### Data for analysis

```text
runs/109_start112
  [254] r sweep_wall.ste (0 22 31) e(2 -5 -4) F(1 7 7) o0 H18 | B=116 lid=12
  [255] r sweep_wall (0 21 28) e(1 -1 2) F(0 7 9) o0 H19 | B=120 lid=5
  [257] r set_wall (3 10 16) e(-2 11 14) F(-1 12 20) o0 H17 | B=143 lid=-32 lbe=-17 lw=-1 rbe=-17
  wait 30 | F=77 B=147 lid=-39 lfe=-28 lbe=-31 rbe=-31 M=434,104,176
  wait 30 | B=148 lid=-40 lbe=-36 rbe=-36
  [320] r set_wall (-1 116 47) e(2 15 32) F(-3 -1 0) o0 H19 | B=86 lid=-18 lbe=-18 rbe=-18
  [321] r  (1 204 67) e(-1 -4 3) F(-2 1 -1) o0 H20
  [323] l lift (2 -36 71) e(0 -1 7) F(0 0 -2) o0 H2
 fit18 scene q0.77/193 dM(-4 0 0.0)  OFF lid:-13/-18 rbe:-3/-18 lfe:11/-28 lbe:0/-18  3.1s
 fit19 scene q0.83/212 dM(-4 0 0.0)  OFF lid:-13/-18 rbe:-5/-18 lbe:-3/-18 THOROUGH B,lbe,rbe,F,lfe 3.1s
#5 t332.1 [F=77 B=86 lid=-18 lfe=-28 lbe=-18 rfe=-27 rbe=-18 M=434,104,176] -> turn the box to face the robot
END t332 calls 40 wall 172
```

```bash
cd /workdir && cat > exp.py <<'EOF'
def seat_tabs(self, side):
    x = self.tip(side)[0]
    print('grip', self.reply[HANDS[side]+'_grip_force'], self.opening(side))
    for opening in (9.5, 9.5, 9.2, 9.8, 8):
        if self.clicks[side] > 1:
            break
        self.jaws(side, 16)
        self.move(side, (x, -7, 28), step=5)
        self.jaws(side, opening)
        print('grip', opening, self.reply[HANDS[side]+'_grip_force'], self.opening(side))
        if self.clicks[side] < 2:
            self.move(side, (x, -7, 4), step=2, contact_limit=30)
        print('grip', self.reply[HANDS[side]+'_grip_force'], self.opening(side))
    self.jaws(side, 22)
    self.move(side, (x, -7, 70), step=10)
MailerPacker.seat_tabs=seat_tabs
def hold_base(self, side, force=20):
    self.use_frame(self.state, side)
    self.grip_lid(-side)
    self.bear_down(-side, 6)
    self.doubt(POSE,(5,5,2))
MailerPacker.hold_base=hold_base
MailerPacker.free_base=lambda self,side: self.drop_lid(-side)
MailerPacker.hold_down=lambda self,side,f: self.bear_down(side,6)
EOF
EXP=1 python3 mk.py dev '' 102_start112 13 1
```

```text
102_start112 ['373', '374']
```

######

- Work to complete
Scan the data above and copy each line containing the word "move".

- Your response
        self.move(side, (x, -7, 28), step=5)
            self.move(side, (x, -7, 4), step=2, contact_limit=30)
    self.move(side, (x, -7, 70), step=10)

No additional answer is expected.